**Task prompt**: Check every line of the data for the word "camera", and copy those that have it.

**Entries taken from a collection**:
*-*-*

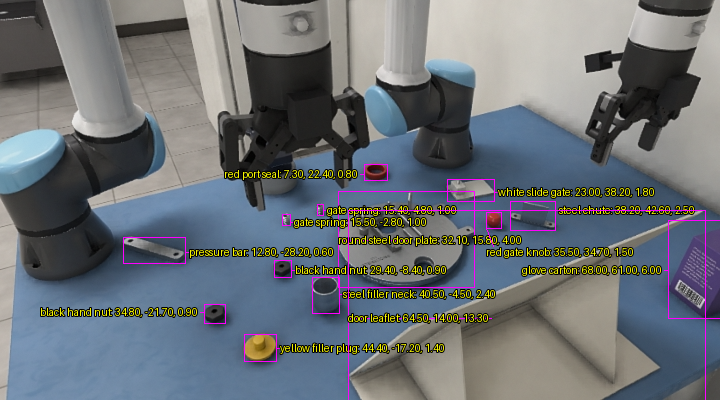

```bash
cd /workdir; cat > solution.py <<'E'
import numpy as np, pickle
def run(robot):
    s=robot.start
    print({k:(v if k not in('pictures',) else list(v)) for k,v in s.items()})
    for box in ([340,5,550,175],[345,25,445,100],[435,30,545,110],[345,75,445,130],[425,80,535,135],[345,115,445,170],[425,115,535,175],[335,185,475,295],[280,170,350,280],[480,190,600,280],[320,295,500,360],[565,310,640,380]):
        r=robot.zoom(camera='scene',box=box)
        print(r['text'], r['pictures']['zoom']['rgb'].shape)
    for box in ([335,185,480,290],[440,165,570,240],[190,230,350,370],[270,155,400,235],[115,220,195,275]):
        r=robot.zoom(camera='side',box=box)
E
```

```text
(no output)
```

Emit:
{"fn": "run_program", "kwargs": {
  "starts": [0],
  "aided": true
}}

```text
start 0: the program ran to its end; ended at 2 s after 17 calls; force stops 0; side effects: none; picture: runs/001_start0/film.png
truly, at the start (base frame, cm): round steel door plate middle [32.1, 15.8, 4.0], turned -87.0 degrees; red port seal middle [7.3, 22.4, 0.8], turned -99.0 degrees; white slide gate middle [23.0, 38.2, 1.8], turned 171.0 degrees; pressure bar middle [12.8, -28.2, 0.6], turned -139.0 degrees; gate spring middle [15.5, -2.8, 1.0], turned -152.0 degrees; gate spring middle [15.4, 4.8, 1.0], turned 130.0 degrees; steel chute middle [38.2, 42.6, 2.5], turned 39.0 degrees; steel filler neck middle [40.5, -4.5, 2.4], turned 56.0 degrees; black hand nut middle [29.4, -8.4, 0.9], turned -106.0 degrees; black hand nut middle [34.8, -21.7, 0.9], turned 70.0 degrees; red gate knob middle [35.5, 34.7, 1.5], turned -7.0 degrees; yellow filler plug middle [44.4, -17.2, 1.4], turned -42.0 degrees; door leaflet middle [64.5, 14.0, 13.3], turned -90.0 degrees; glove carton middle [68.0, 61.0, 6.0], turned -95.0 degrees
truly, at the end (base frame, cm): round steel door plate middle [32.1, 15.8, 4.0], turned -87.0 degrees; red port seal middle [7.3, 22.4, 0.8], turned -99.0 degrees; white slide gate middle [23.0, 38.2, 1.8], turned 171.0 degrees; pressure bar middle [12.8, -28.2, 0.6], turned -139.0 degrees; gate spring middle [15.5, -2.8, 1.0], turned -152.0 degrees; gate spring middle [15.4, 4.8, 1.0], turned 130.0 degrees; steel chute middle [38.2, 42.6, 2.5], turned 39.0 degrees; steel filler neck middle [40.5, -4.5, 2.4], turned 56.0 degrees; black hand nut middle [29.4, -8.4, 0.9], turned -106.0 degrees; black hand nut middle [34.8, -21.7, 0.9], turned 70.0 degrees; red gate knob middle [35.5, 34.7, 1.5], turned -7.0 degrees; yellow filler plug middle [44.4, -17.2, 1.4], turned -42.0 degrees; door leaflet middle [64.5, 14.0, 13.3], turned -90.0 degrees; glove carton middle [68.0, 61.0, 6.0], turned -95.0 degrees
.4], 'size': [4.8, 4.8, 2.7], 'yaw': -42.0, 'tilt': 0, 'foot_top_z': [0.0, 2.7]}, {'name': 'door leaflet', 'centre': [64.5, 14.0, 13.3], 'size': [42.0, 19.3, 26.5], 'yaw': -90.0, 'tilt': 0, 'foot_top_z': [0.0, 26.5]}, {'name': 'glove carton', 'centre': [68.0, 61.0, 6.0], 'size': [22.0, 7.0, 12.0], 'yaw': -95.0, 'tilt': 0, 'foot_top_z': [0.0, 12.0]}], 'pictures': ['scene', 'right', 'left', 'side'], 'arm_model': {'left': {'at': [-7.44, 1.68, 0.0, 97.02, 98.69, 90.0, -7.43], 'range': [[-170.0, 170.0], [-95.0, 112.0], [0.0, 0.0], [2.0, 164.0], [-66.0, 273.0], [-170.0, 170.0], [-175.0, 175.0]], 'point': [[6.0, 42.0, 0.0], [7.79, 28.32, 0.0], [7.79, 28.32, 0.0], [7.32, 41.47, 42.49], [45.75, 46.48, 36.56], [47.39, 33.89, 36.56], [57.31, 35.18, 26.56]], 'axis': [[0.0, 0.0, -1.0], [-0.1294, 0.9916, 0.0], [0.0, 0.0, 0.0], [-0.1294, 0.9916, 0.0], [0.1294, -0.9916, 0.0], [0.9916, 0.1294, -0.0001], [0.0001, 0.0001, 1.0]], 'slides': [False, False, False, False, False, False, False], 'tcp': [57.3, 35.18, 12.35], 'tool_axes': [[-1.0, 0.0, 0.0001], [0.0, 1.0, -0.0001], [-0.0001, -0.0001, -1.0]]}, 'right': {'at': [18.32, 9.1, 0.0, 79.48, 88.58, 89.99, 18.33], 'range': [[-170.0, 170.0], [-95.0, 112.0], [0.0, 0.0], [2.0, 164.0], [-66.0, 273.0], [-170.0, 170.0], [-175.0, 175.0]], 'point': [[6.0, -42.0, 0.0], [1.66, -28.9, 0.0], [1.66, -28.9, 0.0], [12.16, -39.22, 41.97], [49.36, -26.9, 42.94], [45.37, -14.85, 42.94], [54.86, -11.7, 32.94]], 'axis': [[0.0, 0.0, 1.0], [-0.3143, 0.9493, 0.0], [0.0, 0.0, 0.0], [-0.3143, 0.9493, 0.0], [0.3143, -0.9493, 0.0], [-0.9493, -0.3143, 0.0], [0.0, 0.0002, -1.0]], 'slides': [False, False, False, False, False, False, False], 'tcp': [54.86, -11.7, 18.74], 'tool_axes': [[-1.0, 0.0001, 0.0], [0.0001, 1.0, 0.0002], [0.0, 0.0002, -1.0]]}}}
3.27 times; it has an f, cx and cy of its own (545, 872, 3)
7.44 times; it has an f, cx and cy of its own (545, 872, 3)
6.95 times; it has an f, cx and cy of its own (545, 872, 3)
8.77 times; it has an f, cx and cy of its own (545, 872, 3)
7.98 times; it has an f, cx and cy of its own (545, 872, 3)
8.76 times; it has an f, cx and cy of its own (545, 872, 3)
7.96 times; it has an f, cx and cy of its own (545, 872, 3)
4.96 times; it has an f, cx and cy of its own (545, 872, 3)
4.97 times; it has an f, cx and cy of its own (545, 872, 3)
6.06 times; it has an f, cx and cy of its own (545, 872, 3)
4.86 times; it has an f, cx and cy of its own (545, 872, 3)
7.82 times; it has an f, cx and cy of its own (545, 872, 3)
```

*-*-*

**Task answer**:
        r=robot.zoom(camera='scene',box=box)
        r=robot.zoom(camera='side',box=box)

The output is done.